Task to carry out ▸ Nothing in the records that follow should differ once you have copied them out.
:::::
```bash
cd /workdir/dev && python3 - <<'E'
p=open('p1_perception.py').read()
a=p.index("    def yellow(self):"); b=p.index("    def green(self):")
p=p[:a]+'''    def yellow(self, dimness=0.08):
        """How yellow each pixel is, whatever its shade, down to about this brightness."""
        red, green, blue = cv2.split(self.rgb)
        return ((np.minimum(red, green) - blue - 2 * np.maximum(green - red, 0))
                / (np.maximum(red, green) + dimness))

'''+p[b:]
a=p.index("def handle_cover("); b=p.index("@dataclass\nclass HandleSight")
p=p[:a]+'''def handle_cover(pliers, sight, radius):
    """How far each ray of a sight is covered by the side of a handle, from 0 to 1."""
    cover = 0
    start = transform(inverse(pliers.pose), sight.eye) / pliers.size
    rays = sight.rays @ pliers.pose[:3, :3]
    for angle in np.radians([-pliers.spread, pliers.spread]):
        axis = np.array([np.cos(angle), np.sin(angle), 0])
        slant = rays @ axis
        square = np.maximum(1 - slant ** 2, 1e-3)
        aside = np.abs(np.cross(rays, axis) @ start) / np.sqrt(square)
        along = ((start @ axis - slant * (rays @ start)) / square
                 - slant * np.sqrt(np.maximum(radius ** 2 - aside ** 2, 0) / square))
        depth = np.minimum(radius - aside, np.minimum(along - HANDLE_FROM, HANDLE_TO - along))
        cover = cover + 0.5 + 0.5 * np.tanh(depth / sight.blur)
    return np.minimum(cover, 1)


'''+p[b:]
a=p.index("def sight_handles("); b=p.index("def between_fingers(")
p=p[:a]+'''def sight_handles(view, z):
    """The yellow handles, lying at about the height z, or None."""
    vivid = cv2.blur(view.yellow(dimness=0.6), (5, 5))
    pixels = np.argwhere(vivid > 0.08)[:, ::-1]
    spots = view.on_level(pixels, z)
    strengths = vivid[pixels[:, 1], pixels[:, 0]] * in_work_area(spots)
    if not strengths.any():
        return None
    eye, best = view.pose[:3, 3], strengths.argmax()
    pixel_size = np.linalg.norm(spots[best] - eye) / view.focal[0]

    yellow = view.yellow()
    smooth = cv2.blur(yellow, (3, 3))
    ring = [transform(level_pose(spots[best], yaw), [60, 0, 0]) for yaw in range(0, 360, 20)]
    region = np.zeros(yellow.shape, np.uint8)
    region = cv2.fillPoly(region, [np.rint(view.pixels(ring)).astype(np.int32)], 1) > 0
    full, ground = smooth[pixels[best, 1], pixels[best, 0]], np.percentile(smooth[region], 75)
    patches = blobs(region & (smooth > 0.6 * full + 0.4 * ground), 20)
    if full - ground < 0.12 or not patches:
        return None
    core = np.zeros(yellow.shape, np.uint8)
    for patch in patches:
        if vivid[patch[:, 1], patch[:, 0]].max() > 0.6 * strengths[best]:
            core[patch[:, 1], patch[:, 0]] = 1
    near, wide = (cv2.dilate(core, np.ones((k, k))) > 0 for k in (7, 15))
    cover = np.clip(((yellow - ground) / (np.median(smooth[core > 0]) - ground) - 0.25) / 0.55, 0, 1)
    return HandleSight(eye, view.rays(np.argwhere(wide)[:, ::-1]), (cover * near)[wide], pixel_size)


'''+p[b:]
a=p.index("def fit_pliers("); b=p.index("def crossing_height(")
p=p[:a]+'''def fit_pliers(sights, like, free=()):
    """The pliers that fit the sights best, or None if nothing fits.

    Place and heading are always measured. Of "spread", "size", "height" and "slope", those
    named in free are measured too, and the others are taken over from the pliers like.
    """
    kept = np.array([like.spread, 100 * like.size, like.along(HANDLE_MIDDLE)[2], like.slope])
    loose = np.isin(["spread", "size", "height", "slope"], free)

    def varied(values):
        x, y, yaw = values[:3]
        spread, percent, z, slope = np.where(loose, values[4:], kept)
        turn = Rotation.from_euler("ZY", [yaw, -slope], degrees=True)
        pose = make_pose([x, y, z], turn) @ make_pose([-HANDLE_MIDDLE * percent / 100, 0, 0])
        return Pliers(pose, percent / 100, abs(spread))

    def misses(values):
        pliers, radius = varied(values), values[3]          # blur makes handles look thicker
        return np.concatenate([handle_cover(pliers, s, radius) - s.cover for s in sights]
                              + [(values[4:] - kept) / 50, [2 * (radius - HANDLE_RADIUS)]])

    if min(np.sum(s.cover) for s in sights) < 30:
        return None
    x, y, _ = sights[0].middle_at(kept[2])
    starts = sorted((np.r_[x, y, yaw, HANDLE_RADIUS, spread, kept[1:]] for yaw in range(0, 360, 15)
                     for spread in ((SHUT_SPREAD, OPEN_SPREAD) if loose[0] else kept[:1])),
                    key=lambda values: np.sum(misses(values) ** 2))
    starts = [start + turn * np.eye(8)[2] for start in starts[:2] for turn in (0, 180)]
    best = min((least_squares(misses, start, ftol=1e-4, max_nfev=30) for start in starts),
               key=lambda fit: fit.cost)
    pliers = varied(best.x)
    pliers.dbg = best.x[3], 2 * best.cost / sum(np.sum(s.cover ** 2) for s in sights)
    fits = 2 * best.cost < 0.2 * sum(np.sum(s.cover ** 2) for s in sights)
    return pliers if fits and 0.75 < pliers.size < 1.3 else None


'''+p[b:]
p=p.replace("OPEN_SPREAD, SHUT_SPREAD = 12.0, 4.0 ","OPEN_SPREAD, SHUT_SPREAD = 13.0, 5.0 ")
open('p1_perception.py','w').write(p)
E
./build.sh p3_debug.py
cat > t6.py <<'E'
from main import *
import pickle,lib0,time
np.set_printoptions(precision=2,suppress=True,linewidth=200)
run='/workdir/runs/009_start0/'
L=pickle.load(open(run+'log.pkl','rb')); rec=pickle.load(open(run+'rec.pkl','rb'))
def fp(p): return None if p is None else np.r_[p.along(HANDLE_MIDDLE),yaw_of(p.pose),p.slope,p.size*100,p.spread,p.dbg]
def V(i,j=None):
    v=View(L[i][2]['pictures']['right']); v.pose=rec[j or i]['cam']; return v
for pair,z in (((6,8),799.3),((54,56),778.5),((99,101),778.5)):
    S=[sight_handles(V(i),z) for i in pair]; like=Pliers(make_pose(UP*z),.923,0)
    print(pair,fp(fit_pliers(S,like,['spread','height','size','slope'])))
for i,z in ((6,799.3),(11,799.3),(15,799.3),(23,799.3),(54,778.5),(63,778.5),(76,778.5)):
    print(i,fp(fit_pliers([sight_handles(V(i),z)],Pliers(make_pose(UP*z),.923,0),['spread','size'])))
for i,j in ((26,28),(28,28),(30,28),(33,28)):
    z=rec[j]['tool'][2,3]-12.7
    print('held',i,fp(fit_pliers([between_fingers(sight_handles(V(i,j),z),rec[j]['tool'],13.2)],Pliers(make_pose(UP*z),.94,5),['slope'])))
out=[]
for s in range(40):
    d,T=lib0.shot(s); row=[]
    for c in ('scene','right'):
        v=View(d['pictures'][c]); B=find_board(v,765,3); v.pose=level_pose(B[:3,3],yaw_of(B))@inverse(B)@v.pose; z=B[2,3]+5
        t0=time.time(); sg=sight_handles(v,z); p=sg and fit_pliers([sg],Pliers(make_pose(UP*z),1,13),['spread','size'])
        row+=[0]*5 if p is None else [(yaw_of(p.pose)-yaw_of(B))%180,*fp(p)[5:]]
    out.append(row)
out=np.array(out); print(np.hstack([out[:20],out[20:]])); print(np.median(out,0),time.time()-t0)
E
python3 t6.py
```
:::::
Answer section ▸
```bash
cd /workdir/dev && python3 - <<'E'
p=open('p1_perception.py').read()
a=p.index("    def yellow(self):"); b=p.index("    def green(self):")
p=p[:a]+'''    def yellow(self, dimness=0.08):
        """How yellow each pixel is, whatever its shade, down to about this brightness."""
        red, green, blue = cv2.split(self.rgb)
        return ((np.minimum(red, green) - blue - 2 * np.maximum(green - red, 0))
                / (np.maximum(red, green) + dimness))

'''+p[b:]
a=p.index("def handle_cover("); b=p.index("@dataclass\nclass HandleSight")
p=p[:a]+'''def handle_cover(pliers, sight, radius):
    """How far each ray of a sight is covered by the side of a handle, from 0 to 1."""
    cover = 0
    start = transform(inverse(pliers.pose), sight.eye) / pliers.size
    rays = sight.rays @ pliers.pose[:3, :3]
    for angle in np.radians([-pliers.spread, pliers.spread]):
        axis = np.array([np.cos(angle), np.sin(angle), 0])
        slant = rays @ axis
        square = np.maximum(1 - slant ** 2, 1e-3)
        aside = np.abs(np.cross(rays, axis) @ start) / np.sqrt(square)
        along = ((start @ axis - slant * (rays @ start)) / square
                 - slant * np.sqrt(np.maximum(radius ** 2 - aside ** 2, 0) / square))
        depth = np.minimum(radius - aside, np.minimum(along - HANDLE_FROM, HANDLE_TO - along))
        cover = cover + 0.5 + 0.5 * np.tanh(depth / sight.blur)
    return np.minimum(cover, 1)


'''+p[b:]
a=p.index("def sight_handles("); b=p.index("def between_fingers(")
p=p[:a]+'''def sight_handles(view, z):
    """The yellow handles, lying at about the height z, or None."""
    vivid = cv2.blur(view.yellow(dimness=0.6), (5, 5))
    pixels = np.argwhere(vivid > 0.08)[:, ::-1]
    spots = view.on_level(pixels, z)
    strengths = vivid[pixels[:, 1], pixels[:, 0]] * in_work_area(spots)
    if not strengths.any():
        return None
    eye, best = view.pose[:3, 3], strengths.argmax()
    pixel_size = np.linalg.norm(spots[best] - eye) / view.focal[0]

    yellow = view.yellow()
    smooth = cv2.blur(yellow, (3, 3))
    ring = [transform(level_pose(spots[best], yaw), [60, 0, 0]) for yaw in range(0, 360, 20)]
    region = np.zeros(yellow.shape, np.uint8)
    region = cv2.fillPoly(region, [np.rint(view.pixels(ring)).astype(np.int32)], 1) > 0
    full, ground = smooth[pixels[best, 1], pixels[best, 0]], np.percentile(smooth[region], 75)
    patches = blobs(region & (smooth > 0.6 * full + 0.4 * ground), 20)
    if full - ground < 0.12 or not patches:
        return None
    core = np.zeros(yellow.shape, np.uint8)
    for patch in patches:
        if vivid[patch[:, 1], patch[:, 0]].max() > 0.6 * strengths[best]:
            core[patch[:, 1], patch[:, 0]] = 1
    near, wide = (cv2.dilate(core, np.ones((k, k))) > 0 for k in (7, 15))
    cover = np.clip(((yellow - ground) / (np.median(smooth[core > 0]) - ground) - 0.25) / 0.55, 0, 1)
    return HandleSight(eye, view.rays(np.argwhere(wide)[:, ::-1]), (cover * near)[wide], pixel_size)


'''+p[b:]
a=p.index("def fit_pliers("); b=p.index("def crossing_height(")
p=p[:a]+'''def fit_pliers(sights, like, free=()):
    """The pliers that fit the sights best, or None if nothing fits.

    Place and heading are always measured. Of "spread", "size", "height" and "slope", those
    named in free are measured too, and the others are taken over from the pliers like.
    """
    kept = np.array([like.spread, 100 * like.size, like.along(HANDLE_MIDDLE)[2], like.slope])
    loose = np.isin(["spread", "size", "height", "slope"], free)

    def varied(values):
        x, y, yaw = values[:3]
        spread, percent, z, slope = np.where(loose, values[4:], kept)
        turn = Rotation.from_euler("ZY", [yaw, -slope], degrees=True)
        pose = make_pose([x, y, z], turn) @ make_pose([-HANDLE_MIDDLE * percent / 100, 0, 0])
        return Pliers(pose, percent / 100, abs(spread))

    def misses(values):
        pliers, radius = varied(values), values[3]          # blur makes handles look thicker
        return np.concatenate([handle_cover(pliers, s, radius) - s.cover for s in sights]
                              + [(values[4:] - kept) / 50, [2 * (radius - HANDLE_RADIUS)]])

    if min(np.sum(s.cover) for s in sights) < 30:
        return None
    x, y, _ = sights[0].middle_at(kept[2])
    starts = sorted((np.r_[x, y, yaw, HANDLE_RADIUS, spread, kept[1:]] for yaw in range(0, 360, 15)
                     for spread in ((SHUT_SPREAD, OPEN_SPREAD) if loose[0] else kept[:1])),
                    key=lambda values: np.sum(misses(values) ** 2))
    starts = [start + turn * np.eye(8)[2] for start in starts[:2] for turn in (0, 180)]
    best = min((least_squares(misses, start, ftol=1e-4, max_nfev=30) for start in starts),
               key=lambda fit: fit.cost)
    pliers = varied(best.x)
    pliers.dbg = best.x[3], 2 * best.cost / sum(np.sum(s.cover ** 2) for s in sights)
    fits = 2 * best.cost < 0.2 * sum(np.sum(s.cover ** 2) for s in sights)
    return pliers if fits and 0.75 < pliers.size < 1.3 else None


'''+p[b:]
p=p.replace("OPEN_SPREAD, SHUT_SPREAD = 12.0, 4.0 ","OPEN_SPREAD, SHUT_SPREAD = 13.0, 5.0 ")
open('p1_perception.py','w').write(p)
E
./build.sh p3_debug.py
cat > t6.py <<'E'
from main import *
import pickle,lib0,time
np.set_printoptions(precision=2,suppress=True,linewidth=200)
run='/workdir/runs/009_start0/'
L=pickle.load(open(run+'log.pkl','rb')); rec=pickle.load(open(run+'rec.pkl','rb'))
def fp(p): return None if p is None else np.r_[p.along(HANDLE_MIDDLE),yaw_of(p.pose),p.slope,p.size*100,p.spread,p.dbg]
def V(i,j=None):
    v=View(L[i][2]['pictures']['right']); v.pose=rec[j or i]['cam']; return v
for pair,z in (((6,8),799.3),((54,56),778.5),((99,101),778.5)):
    S=[sight_handles(V(i),z) for i in pair]; like=Pliers(make_pose(UP*z),.923,0)
    print(pair,fp(fit_pliers(S,like,['spread','height','size','slope'])))
for i,z in ((6,799.3),(11,799.3),(15,799.3),(23,799.3),(54,778.5),(63,778.5),(76,778.5)):
    print(i,fp(fit_pliers([sight_handles(V(i),z)],Pliers(make_pose(UP*z),.923,0),['spread','size'])))
for i,j in ((26,28),(28,28),(30,28),(33,28)):
    z=rec[j]['tool'][2,3]-12.7
    print('held',i,fp(fit_pliers([between_fingers(sight_handles(V(i,j),z),rec[j]['tool'],13.2)],Pliers(make_pose(UP*z),.94,5),['slope'])))
out=[]
for s in range(40):
    d,T=lib0.shot(s); row=[]
    for c in ('scene','right'):
        v=View(d['pictures'][c]); B=find_board(v,765,3); v.pose=level_pose(B[:3,3],yaw_of(B))@inverse(B)@v.pose; z=B[2,3]+5
        t0=time.time(); sg=sight_handles(v,z); p=sg and fit_pliers([sg],Pliers(make_pose(UP*z),1,13),['spread','size'])
        row+=[0]*5 if p is None else [(yaw_of(p.pose)-yaw_of(B))%180,*fp(p)[5:]]
    out.append(row)
out=np.array(out); print(np.hstack([out[:20],out[20:]])); print(np.median(out,0),time.time()-t0)
E
python3 t6.py
```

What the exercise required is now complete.